One of our favorite topics is the Pentagon's Defense Advanced Research Projects Agency (DARPA). The Agency seems to be dedicated to spooky projects with the potential to destroy humanity.
Of course, that's never the stated goal.
The latest initiative that caught our attention is MAGICS, announced by DARPA this year. It stands for Methodological Advancements for Generalizable Insights into Complex Systems. It sounds impossibly complicated, but the idea is pretty simple. Apparently, DARPA is not satisfied with its ability to predict human behavior on a large scale. And MAGICS is a research project dedicated to come up with a better way.
The "complex system" they are studying is us. All of us. How we collectively act, given all the inputs and motivations and changing environmental signals that drive us one way or the other.
You'd think with the abundance of digital data and machine learning, measuring human behavior might be getting easier. There's more data to measure. But more data actually makes it harder.
The first issue is, no one knows how much each input might affect things. How influential is social media vs advertising vs advice from friends vs a news story vs the fact it's hot outside -- the list of inputs goes on and on. What underlying psychological or social phenomena drive society? Which are more important than others? We just don't know.

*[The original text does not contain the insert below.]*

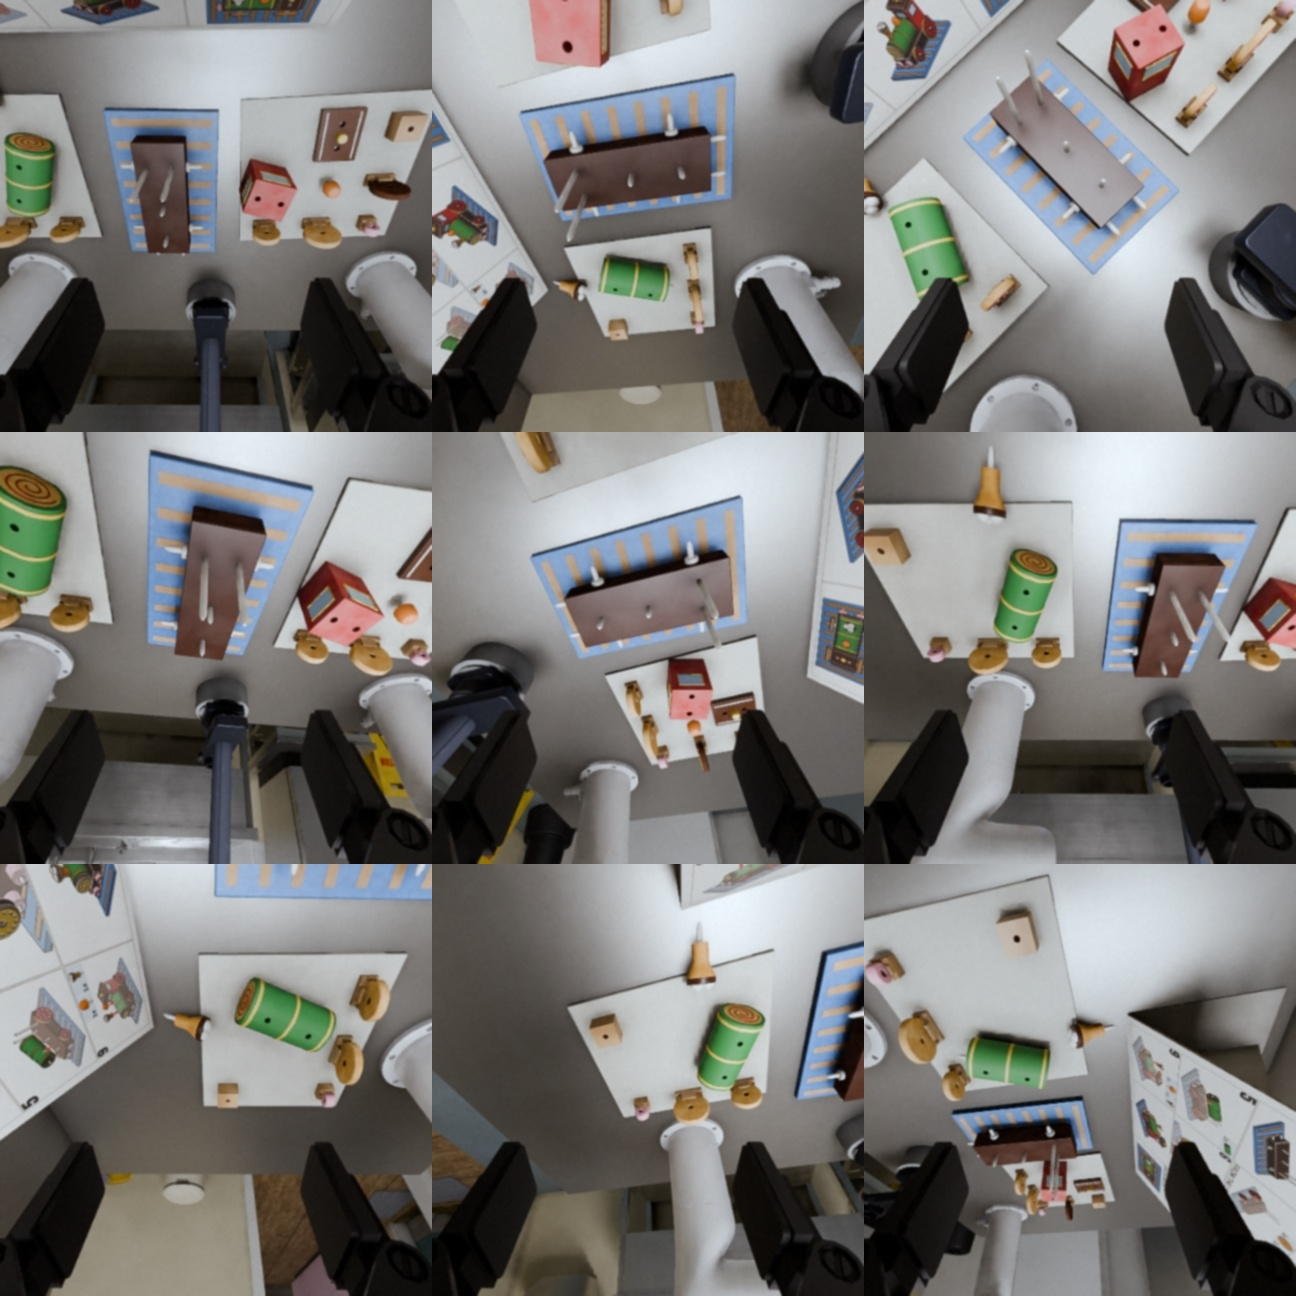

Even if you could assemble the entire list of influences on society, you run into a bigger problem: the list is always changing. The things driving group behavior never settle into a set pattern. It's like trying to map a spill as it's spreading across a table. It's just not a set object you can map out. Whatever drives collective behavior will change before you can analyze it.
DARPA wants to fix this. MAGICS would attempt to combine all psychological theories and psychosocial motivations into a working, predictive theory. They want to take in all data points and reliably turn them into accurate predictions. They don't just want to understand us, they want to know what we're going to do next, before we do it.
What this model is, or how it will work is to be determined. The MAGICS announcement is actually a solicitation for a proposal. They're looking for the genius who can find the new way. What DARPA does know is this research will not be done in a simulated environment.
They are going to run their models on us.
The thing about current statistical predictions (aside from the fact they're wrong) is they use data from stuff that's already happened. But the DARPA MAGICS project looks to "overcome limitations of current statistical methods". So a core goal of MAGICS is to enhance reliability by mandating the use of "open world systems". They don't want truth from a lab, they want "ground truth". Any final reports from the project are required to include "a thorough presentation of validation results" using real people in the world.
On one hand, this makes sense - there's no better test of a theory than on live people. But it also has the potential for danger, since, well, these are live people.
So what exactly are we talking about? DARPA is vague on this. They give examples of the "large scale systems" they want tested. These include how regional economies adapt to new conditions, or how populations shift in response to demographic changes.
It's one thing to come up with a "paradigm-shifting approach" to predicting collective human behavior. But how do you prove your predictions are correct in the real world, unless you somehow cause the changes to happen?
Is DARPA looking to (for example) cause demographic changes on a large scale, so their predictive models can be real-world tested? Would this involve forcibly removing certain groups, by ethnicity or age or income, to verify MAGICS predicted reactions?
And what if it works? If DARPA has a 100% accurate predictor of group behavior? Are we entering a world where uprisings are dismantled before they happen? Where armed drones appear before protests even gather? Where a lone voice who stands out in the crowd is deemed a threat, simply because he acts against the model?
This would all seem like crazy science fiction, except DARPA has done this before.
In 2011, DARPA launched the Narrative Networks (N2) program, to understand how stories influence human behavior and decision making. And like with MAGICS, they went deep into all aspects of the process -- analyzing neurobiological and cognitive mechanisms, developing computational models that could predict how stories shaped our behavior. The ultimate goal was to intervene in these behaviors. DARPA wanted to influence society and manage our perceptions of reality. Stories would become a tool in psychological warfare.
So we shouldn't be surprised if MAGICS goes the same direction. Any findings on human behavior DARPA collects will likely be weaponized.
The MAGICS solicitation was still open as of this writing. Applications to be the researcher who leads the project are due by June 30. If you get the gig, just make sure DARPA doesn't lead us minions off a cliff so the elite can have more space.